Generally, material is gravity fed towards the mesh 6 although a varitey of pressure applying devices, such as pneumatic rams, may also be utilised when necessary.

In addition, some circumstances may require the provision of means for scraping unwanted material from the mesh 6 in particular from the underside of the mesh 6. This may be the case when very viscous liquids are being heated or when solid materials are being heated to the point at which they are only just beginning to melt.

Claims (7)

CLAIMS:

1. Heating apparatus for heating material comprising perforate means adapted to receive material to be heated and means to heat the perforate means to heat said material received thereby.

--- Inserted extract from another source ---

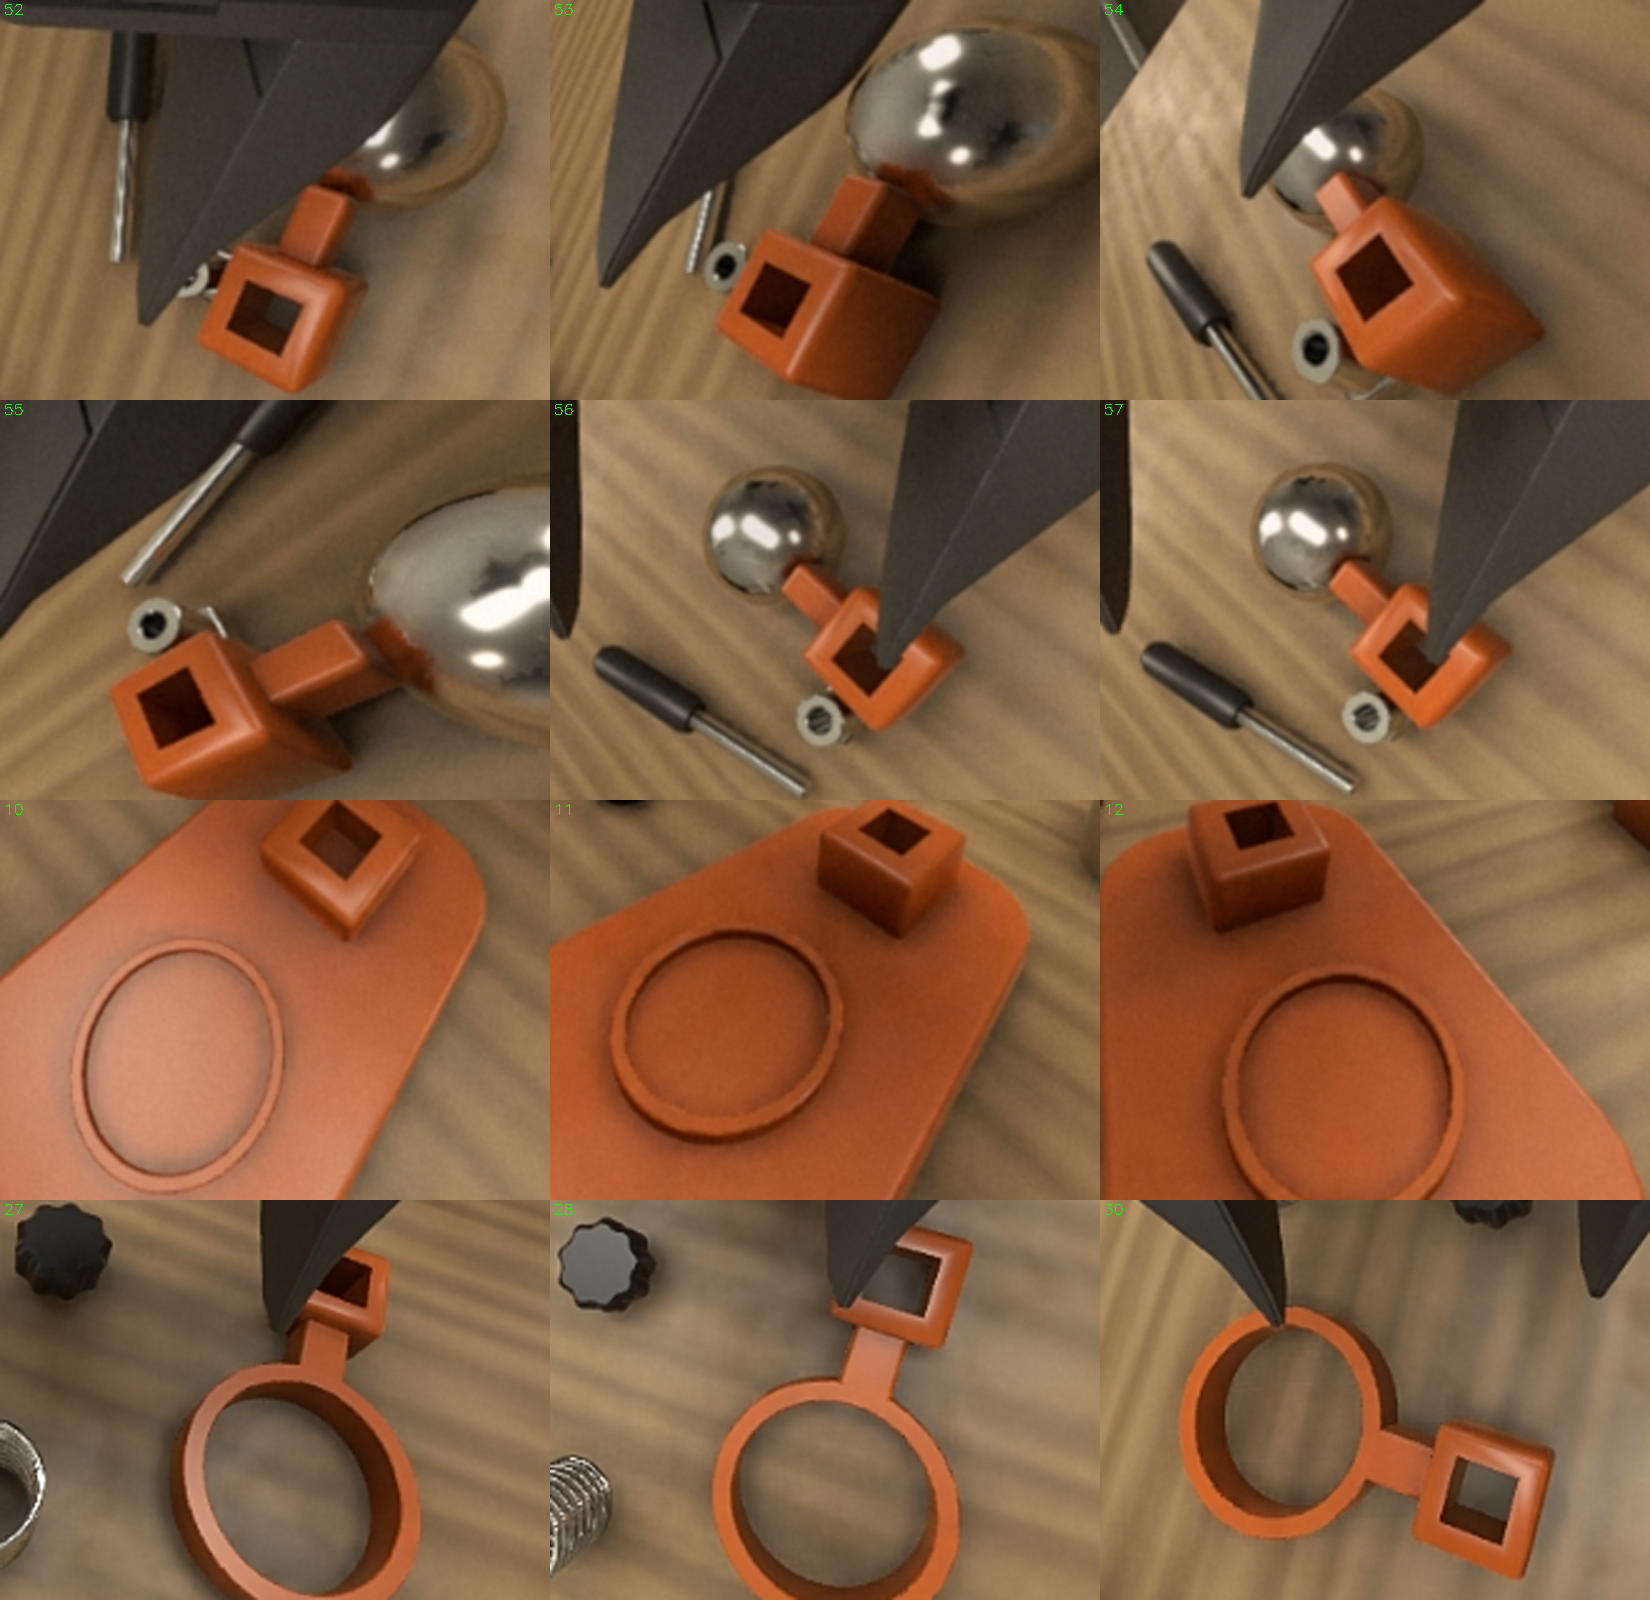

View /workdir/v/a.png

2. Heating apparatus as claimed in Claim 1 wherein the perforate means is arranged to be resistively heated and the means to heat is arranged to supply electrical current to flow in the perforate means.

3. Heating apparatus as claimed in either Claim 1 or Claim 2 wherein the perforate and the means to heat are arranged to cause heated material to flow through the perforate means at a predetermined temperature and/or flow rate.

4. Heating apparatus as claimed in Claim 3 wherein the perforate means is flexible and there is provided means to arrange the perforated means into a predetermined shape.

5. Heating apparatus as claimed in any preceding claim further comprising supply means supplying material to said perforate means and being adapted to apply predetermined pressure on said material towards the perforate means.

6. Heating apparatus as claimed in any preceding claim further comprising scraping means adapted to remove adhering material which has passed through the perforate means.

7. Heating apparatus as claimed in any preceding claim wherein the perforate means is one of the following: perforate sheet; expanded metal sheet; cross wire screen; wire mesh screen; rod or wire arrangement with no cross connections.